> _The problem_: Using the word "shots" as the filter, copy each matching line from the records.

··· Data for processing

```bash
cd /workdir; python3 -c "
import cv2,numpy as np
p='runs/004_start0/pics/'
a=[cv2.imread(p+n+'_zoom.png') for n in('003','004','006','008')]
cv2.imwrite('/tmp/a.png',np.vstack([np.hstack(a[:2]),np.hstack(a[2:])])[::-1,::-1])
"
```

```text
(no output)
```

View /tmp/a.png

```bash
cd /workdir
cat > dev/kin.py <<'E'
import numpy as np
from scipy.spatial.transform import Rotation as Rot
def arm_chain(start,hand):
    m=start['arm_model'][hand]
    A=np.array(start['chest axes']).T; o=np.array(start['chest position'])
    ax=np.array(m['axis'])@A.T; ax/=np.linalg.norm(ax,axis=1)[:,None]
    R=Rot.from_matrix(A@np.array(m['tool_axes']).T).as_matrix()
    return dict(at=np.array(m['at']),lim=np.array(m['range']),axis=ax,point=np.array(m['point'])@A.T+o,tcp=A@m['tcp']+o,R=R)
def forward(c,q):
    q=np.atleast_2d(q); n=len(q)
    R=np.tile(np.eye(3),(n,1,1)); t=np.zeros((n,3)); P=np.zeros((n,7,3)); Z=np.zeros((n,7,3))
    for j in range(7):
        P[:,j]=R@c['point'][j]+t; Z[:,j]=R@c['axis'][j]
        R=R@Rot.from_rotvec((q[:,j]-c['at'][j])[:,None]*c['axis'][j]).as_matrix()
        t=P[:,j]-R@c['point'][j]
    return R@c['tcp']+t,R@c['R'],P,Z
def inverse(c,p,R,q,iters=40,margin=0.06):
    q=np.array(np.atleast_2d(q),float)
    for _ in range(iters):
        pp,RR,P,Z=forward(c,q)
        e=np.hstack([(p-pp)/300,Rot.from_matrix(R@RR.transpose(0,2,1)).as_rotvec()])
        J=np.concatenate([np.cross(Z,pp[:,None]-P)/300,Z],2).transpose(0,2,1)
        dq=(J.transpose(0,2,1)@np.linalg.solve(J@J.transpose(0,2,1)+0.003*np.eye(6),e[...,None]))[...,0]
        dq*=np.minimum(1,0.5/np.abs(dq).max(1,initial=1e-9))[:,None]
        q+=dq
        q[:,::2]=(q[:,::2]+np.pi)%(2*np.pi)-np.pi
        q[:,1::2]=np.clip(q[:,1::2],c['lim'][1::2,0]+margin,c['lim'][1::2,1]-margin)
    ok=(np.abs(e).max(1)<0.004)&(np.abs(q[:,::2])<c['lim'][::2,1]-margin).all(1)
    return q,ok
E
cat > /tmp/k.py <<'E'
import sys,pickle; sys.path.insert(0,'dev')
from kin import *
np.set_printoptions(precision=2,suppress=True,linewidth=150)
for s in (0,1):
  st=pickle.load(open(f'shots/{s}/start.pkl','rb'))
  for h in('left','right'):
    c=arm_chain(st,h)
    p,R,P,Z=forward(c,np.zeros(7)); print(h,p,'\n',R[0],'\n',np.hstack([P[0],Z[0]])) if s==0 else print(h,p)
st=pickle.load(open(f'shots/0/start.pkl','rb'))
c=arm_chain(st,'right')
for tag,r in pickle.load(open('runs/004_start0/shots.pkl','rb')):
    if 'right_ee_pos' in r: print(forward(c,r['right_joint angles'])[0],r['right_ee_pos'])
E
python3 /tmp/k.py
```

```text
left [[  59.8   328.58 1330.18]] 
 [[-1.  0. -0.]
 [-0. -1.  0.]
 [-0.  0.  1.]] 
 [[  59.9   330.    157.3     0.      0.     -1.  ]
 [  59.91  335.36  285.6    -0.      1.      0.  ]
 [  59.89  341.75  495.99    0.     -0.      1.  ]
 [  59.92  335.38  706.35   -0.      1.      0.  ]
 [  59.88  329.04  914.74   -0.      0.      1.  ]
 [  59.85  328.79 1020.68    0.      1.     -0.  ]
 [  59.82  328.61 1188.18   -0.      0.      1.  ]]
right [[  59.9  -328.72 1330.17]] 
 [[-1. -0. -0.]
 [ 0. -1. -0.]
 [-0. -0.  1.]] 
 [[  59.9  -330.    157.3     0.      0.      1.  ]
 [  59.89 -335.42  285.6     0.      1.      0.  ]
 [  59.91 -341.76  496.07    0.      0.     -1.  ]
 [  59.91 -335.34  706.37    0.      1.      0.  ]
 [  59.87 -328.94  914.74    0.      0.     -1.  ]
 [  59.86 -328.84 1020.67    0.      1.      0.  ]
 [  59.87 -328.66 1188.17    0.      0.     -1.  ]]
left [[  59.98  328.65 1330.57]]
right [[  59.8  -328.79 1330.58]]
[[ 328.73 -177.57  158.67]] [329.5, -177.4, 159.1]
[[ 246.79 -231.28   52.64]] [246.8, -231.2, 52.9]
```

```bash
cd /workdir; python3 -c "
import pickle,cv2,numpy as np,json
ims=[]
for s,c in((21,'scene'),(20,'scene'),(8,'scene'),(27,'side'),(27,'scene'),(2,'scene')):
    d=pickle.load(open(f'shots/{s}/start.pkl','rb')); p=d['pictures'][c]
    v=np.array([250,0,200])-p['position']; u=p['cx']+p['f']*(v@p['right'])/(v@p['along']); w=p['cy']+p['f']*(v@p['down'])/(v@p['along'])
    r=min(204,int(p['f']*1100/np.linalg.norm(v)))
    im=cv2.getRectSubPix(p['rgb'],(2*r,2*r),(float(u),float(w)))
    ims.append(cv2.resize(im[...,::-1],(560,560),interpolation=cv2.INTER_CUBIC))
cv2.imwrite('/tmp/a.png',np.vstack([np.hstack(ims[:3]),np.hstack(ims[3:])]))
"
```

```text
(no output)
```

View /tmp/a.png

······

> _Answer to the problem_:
  st=pickle.load(open(f'shots/{s}/start.pkl','rb'))
st=pickle.load(open(f'shots/0/start.pkl','rb'))
for tag,r in pickle.load(open('runs/004_start0/shots.pkl','rb')):
    d=pickle.load(open(f'shots/{s}/start.pkl','rb')); p=d['pictures'][c]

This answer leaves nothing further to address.